Thompson and Niblock acknowledged that industry input will be critical to developing generative AI applications, especially when training the models that will propel their learning. At this embryonic stage of development and adoption, there is a skills shortage for both building and training models and integrating new processes into existing technology.

“At the moment, software developers, software providers will be responsible for building these models and training them, and we need to know the context, we need to know how to train them,” Niblock said. “Generative AI, large language models and machine learning has been likened to a child. It will believe everything that you tell it and repeat everything that you tell it.”

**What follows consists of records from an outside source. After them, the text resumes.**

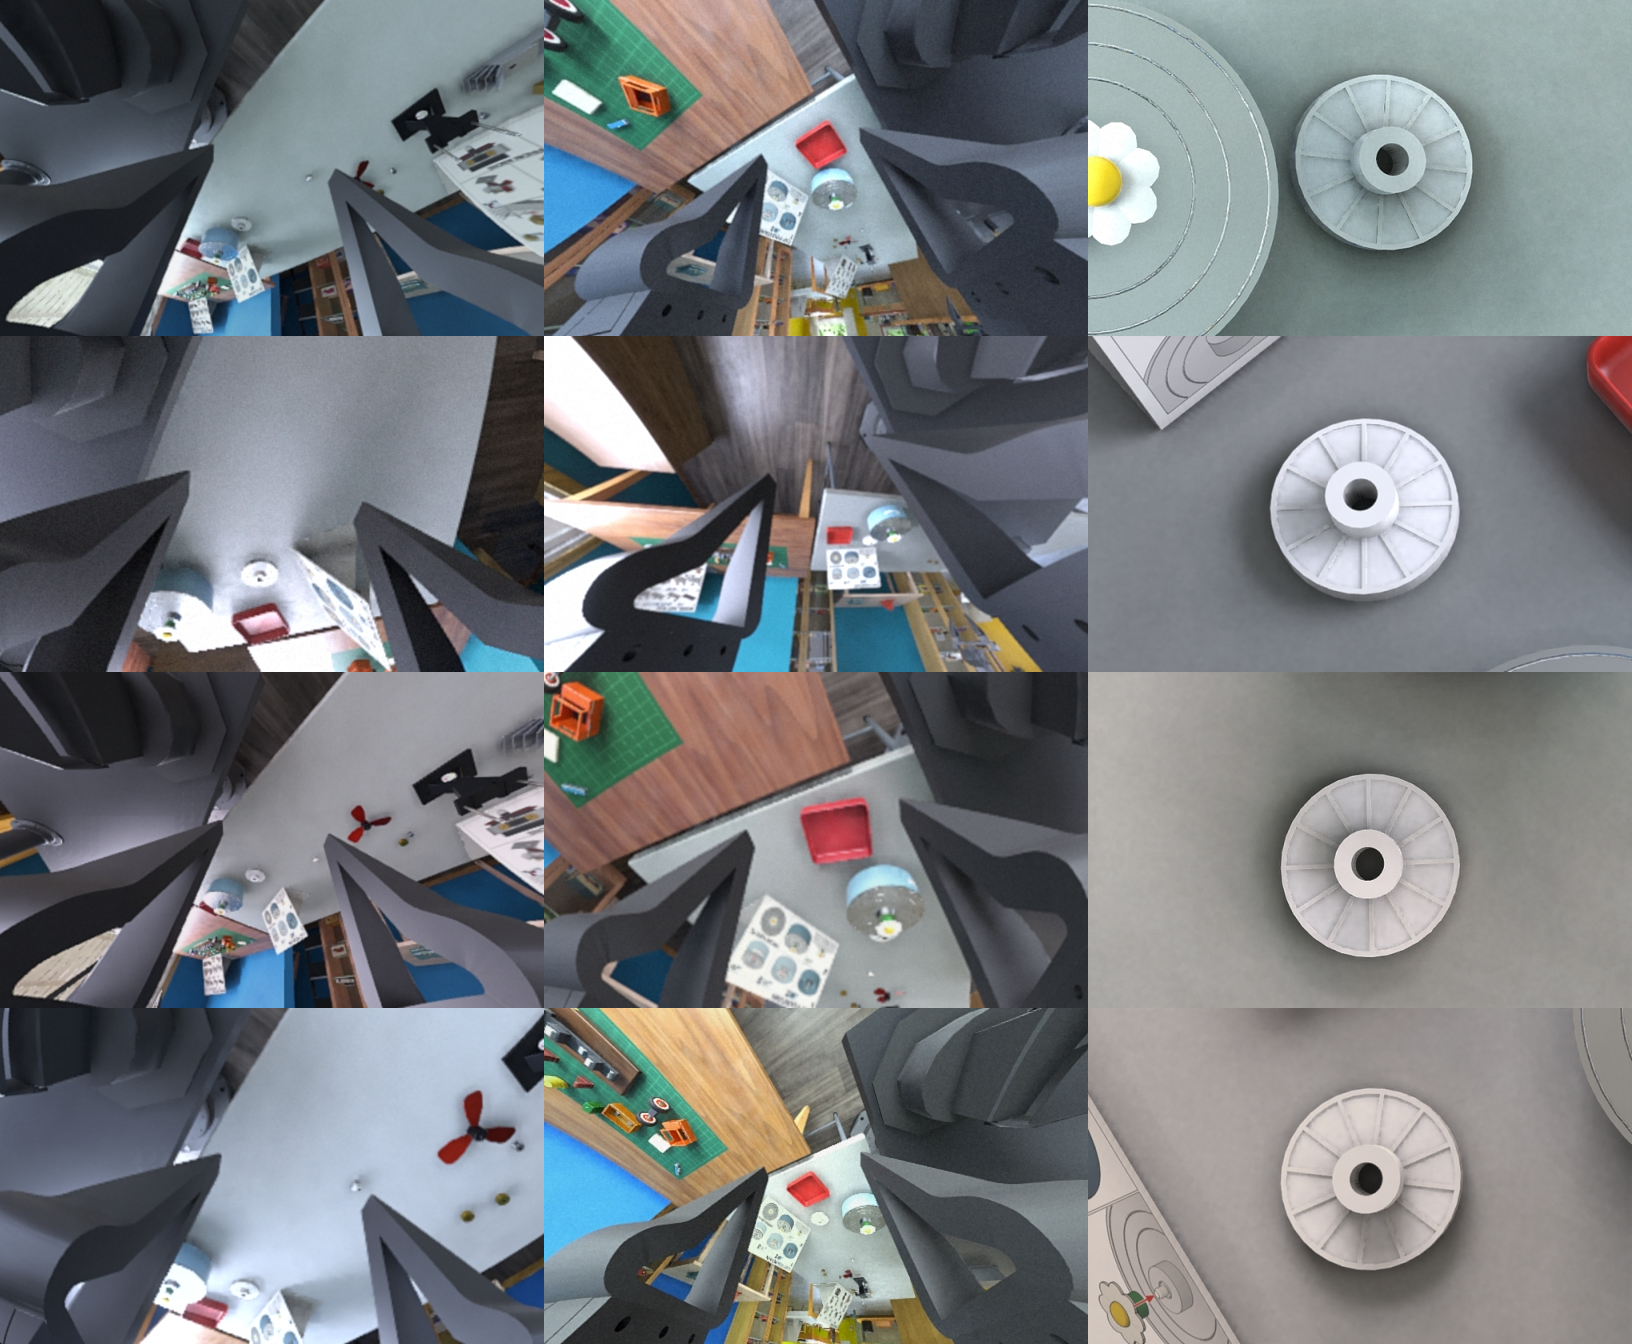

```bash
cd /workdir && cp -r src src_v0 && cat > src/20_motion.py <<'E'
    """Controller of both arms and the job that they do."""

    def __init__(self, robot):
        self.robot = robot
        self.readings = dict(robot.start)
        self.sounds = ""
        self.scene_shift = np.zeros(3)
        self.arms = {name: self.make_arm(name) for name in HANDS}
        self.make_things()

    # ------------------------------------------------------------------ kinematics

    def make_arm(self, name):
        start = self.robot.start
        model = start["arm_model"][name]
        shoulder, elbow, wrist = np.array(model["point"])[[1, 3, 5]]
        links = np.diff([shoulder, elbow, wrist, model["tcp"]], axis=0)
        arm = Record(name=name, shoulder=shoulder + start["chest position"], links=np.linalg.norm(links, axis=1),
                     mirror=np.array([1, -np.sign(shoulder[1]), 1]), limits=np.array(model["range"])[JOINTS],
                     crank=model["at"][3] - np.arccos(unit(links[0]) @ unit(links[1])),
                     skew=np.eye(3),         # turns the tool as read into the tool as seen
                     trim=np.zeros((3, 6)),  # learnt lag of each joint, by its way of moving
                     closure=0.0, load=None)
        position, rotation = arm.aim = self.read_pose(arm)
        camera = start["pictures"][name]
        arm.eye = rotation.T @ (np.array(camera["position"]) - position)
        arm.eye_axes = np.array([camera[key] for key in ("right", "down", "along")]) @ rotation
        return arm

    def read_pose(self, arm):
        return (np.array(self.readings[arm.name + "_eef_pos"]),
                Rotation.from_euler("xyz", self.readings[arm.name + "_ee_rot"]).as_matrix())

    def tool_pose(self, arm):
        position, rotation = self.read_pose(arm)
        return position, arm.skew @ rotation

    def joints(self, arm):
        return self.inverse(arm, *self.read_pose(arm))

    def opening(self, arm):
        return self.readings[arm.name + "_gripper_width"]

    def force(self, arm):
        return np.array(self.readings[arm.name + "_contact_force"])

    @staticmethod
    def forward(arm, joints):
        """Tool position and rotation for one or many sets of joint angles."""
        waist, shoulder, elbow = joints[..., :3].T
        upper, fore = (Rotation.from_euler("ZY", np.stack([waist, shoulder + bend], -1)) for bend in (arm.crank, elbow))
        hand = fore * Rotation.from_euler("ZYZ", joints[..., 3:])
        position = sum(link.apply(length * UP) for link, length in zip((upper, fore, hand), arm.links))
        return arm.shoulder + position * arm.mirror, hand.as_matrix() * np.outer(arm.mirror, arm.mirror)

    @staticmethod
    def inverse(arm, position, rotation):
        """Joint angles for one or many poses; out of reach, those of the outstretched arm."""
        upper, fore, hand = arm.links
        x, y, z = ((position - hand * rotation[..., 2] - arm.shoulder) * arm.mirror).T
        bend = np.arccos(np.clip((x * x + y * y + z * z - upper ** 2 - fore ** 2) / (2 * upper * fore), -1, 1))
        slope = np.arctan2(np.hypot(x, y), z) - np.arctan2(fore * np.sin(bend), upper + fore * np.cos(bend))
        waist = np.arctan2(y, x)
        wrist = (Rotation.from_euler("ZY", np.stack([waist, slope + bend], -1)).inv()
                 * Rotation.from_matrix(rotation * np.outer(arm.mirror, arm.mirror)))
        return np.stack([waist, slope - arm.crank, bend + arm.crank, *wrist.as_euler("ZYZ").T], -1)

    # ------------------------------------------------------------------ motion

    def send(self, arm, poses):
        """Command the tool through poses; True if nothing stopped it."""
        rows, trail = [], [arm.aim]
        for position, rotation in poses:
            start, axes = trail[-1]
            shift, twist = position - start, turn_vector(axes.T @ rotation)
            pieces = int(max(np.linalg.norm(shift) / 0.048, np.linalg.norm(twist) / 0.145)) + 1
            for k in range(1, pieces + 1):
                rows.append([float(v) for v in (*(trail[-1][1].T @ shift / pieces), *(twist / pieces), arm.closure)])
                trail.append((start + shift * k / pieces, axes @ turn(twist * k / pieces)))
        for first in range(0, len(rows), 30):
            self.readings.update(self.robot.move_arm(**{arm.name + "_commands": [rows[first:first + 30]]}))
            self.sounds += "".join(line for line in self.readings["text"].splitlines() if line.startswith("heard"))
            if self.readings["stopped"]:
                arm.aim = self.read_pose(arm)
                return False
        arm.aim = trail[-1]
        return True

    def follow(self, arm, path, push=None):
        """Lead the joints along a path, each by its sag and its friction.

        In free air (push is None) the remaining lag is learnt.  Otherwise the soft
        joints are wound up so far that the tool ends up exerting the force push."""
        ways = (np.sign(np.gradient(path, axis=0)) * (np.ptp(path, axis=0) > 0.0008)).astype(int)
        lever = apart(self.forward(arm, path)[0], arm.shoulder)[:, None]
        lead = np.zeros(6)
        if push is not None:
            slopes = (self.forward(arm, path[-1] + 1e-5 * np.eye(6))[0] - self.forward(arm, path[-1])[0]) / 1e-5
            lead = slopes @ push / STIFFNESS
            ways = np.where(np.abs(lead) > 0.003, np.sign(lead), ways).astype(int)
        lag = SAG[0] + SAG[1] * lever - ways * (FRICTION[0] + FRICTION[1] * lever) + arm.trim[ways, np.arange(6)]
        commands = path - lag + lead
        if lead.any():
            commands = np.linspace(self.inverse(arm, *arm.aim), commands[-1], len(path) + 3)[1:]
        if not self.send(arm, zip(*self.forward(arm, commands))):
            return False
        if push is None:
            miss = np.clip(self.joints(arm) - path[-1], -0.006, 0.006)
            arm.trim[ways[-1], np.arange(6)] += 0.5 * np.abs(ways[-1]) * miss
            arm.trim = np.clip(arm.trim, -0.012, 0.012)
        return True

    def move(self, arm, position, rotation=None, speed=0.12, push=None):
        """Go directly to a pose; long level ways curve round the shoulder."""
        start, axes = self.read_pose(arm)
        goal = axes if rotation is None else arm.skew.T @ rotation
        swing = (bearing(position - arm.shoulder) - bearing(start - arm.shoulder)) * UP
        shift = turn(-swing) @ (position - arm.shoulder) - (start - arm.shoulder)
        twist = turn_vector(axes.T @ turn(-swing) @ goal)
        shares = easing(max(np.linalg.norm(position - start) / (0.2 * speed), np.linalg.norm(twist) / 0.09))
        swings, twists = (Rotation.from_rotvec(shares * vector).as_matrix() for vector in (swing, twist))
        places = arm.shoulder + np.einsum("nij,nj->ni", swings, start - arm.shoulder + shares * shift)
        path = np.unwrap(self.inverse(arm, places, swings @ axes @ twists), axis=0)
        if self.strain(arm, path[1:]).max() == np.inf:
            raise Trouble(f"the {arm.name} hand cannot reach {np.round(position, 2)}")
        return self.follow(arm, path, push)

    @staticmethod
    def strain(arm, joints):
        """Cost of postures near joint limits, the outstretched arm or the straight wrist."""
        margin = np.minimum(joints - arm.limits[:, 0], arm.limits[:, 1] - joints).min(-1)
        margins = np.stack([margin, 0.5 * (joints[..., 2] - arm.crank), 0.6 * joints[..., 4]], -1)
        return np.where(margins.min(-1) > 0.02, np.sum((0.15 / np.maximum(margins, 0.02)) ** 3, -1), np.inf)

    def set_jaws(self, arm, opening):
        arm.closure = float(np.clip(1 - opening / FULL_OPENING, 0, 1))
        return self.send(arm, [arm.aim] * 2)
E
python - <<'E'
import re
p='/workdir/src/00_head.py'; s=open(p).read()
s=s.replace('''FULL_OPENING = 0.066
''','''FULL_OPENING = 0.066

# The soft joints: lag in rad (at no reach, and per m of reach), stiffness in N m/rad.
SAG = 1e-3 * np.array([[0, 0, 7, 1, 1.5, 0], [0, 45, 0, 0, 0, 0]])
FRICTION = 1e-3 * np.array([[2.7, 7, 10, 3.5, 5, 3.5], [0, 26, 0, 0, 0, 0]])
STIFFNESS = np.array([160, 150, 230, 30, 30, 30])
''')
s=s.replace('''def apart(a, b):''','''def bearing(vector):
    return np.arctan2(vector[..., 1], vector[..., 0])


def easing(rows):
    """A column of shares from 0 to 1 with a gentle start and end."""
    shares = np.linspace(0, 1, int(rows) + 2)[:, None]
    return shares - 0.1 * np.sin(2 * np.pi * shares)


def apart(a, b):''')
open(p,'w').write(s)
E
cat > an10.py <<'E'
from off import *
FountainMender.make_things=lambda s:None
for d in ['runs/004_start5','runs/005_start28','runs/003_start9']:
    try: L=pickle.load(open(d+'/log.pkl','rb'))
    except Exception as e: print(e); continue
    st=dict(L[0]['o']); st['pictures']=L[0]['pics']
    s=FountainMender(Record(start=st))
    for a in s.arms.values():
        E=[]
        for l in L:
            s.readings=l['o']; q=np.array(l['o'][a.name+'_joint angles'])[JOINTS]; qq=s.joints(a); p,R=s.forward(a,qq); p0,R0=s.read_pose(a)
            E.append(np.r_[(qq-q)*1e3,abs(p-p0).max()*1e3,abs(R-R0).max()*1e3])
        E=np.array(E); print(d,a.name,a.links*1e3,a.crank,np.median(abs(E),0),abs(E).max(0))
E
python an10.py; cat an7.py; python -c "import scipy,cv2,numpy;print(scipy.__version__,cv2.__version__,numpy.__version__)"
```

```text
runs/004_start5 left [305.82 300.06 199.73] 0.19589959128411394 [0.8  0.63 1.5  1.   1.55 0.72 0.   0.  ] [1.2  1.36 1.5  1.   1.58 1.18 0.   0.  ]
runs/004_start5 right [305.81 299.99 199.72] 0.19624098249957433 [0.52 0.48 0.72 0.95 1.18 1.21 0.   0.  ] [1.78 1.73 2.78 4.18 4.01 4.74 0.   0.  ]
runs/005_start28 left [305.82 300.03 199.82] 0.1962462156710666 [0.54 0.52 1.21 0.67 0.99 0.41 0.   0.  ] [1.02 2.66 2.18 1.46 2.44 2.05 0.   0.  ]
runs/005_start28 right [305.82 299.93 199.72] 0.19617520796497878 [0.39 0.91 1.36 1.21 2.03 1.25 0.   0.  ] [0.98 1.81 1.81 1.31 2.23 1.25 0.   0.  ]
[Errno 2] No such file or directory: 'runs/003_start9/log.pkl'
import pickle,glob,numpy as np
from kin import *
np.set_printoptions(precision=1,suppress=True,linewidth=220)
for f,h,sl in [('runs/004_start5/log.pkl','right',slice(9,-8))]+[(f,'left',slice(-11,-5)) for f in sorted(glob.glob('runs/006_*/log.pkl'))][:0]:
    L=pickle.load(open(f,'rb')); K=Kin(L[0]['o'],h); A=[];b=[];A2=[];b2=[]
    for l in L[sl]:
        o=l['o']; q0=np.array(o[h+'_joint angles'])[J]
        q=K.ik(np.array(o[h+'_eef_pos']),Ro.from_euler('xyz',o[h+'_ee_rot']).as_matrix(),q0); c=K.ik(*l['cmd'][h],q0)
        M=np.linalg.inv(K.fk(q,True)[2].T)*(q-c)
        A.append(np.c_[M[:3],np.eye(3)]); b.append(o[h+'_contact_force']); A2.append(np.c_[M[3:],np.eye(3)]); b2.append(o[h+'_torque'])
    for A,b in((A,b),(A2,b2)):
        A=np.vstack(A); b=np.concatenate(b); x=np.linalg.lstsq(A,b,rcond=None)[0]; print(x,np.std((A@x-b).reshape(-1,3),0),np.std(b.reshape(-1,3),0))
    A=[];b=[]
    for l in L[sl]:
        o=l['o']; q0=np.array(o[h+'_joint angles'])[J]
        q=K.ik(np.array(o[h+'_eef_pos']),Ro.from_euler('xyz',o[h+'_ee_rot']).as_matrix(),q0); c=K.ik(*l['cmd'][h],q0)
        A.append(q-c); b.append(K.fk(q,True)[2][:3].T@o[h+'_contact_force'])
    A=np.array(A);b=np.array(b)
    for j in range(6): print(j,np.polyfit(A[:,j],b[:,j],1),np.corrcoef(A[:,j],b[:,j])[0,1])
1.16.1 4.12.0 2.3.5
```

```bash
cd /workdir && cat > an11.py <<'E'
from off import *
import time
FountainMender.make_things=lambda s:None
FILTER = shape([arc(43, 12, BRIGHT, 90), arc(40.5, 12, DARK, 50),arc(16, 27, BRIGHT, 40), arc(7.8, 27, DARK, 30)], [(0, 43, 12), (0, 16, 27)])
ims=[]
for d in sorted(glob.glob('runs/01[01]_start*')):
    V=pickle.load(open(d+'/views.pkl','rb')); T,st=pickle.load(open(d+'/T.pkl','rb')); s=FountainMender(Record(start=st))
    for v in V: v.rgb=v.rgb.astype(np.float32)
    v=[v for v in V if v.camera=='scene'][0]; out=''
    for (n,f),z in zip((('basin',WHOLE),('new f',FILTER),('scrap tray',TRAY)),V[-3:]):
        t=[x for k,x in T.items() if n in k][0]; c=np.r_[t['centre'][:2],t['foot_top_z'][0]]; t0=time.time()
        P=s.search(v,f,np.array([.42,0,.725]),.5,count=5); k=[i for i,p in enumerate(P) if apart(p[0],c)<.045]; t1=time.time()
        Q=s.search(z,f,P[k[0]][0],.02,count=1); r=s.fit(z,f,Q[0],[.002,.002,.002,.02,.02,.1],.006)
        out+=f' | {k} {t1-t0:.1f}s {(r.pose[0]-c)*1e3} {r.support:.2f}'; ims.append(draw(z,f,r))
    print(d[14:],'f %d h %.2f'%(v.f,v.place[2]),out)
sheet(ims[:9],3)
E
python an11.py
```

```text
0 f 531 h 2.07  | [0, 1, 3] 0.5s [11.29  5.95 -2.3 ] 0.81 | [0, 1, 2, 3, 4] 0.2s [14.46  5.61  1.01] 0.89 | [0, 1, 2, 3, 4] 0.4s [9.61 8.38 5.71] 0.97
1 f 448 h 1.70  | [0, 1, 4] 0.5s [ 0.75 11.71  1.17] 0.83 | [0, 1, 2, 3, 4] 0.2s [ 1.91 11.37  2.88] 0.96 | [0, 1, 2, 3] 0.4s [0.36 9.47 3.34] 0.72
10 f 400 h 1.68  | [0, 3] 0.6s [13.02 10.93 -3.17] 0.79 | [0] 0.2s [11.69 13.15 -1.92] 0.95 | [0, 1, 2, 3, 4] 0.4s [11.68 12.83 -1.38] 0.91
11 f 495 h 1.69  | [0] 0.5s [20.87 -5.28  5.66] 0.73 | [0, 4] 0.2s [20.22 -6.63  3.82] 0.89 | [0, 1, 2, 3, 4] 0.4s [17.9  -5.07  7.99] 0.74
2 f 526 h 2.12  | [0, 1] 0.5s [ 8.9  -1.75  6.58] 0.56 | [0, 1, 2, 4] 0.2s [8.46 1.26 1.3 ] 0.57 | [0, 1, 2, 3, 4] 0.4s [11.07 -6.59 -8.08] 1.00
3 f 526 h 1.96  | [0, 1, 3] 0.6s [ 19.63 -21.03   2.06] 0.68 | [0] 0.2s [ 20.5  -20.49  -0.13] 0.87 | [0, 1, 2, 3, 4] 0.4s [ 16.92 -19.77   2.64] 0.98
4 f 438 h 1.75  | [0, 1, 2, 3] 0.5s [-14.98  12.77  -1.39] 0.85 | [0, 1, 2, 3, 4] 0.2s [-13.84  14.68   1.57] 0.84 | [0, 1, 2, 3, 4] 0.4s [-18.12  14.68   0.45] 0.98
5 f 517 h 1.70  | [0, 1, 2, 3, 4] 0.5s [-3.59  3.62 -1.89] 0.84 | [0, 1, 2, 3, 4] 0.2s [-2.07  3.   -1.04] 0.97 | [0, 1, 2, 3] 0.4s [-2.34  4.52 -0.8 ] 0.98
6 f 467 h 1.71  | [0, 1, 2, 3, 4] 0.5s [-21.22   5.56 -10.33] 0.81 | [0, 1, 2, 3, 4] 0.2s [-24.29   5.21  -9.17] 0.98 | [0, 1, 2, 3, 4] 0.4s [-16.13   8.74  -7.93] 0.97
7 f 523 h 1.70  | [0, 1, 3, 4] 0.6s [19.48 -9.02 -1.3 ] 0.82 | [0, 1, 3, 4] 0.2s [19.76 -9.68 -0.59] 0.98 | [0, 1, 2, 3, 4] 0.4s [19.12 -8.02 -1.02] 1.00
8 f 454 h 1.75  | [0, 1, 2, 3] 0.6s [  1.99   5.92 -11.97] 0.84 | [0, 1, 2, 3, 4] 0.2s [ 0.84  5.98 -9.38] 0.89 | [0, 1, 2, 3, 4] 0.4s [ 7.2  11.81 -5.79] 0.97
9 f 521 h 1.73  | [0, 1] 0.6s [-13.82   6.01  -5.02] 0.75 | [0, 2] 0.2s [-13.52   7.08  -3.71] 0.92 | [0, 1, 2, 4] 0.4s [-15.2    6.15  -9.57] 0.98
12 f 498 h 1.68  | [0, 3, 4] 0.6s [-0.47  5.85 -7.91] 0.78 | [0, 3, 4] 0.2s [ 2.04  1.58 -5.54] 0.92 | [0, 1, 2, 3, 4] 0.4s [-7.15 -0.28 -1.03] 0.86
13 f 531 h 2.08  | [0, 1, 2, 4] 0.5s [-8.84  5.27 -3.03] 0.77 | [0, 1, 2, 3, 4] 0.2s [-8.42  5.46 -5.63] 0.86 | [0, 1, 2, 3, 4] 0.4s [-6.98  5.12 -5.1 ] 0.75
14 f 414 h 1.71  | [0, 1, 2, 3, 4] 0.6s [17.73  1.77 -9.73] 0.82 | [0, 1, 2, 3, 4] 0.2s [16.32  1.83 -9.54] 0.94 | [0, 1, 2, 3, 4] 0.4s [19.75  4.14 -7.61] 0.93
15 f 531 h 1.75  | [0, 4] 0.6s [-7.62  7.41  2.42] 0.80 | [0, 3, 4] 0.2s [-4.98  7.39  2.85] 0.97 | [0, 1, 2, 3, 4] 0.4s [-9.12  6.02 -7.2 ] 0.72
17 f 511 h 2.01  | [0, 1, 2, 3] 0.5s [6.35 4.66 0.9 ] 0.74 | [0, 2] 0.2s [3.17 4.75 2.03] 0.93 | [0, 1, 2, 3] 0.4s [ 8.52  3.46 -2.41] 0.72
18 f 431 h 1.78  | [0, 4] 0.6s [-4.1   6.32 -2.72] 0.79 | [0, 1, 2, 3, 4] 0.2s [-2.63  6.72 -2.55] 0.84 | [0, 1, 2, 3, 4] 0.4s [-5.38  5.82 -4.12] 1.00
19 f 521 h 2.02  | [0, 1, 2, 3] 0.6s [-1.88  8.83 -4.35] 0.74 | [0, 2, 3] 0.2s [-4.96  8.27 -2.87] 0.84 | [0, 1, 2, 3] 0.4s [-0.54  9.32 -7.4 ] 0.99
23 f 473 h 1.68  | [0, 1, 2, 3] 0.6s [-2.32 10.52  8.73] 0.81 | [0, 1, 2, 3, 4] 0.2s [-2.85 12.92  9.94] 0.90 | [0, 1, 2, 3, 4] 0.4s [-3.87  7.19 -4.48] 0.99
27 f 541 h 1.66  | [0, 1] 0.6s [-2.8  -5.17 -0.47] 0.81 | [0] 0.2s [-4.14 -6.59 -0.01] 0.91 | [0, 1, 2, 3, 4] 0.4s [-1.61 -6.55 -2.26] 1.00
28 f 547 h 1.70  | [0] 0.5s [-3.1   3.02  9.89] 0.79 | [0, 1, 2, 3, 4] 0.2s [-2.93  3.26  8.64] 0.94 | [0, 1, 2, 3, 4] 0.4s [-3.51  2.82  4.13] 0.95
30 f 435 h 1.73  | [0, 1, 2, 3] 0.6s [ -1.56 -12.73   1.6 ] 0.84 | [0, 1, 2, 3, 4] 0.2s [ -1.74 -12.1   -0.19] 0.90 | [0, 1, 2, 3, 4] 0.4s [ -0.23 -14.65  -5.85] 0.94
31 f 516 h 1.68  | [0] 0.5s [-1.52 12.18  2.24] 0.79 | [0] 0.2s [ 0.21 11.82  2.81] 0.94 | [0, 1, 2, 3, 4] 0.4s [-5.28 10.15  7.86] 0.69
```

Thompson concurred that conscious effort must be taken to incorporate diversity at the back end. “If you’re trying to create an experience that fits everybody, think about your prompt engineers, who they are and the backgrounds and context they represent. It’s a really important time to focus on the people behind as much as the technology,” he advised.

Prospective adopters may also want to consider embodied carbon.

“We see the word ‘cloud’ and perhaps we don’t appreciate the enormous amount of physical infrastructure that actually exists to power that,” Niblock said. “The data centres required to process some of this ML (machine learning) and LLM (large language model) data now cost in the tens of millions to build and use phenomenal amounts of power.”

Barbara Carss is editor-in-chief of Canadian Property Management.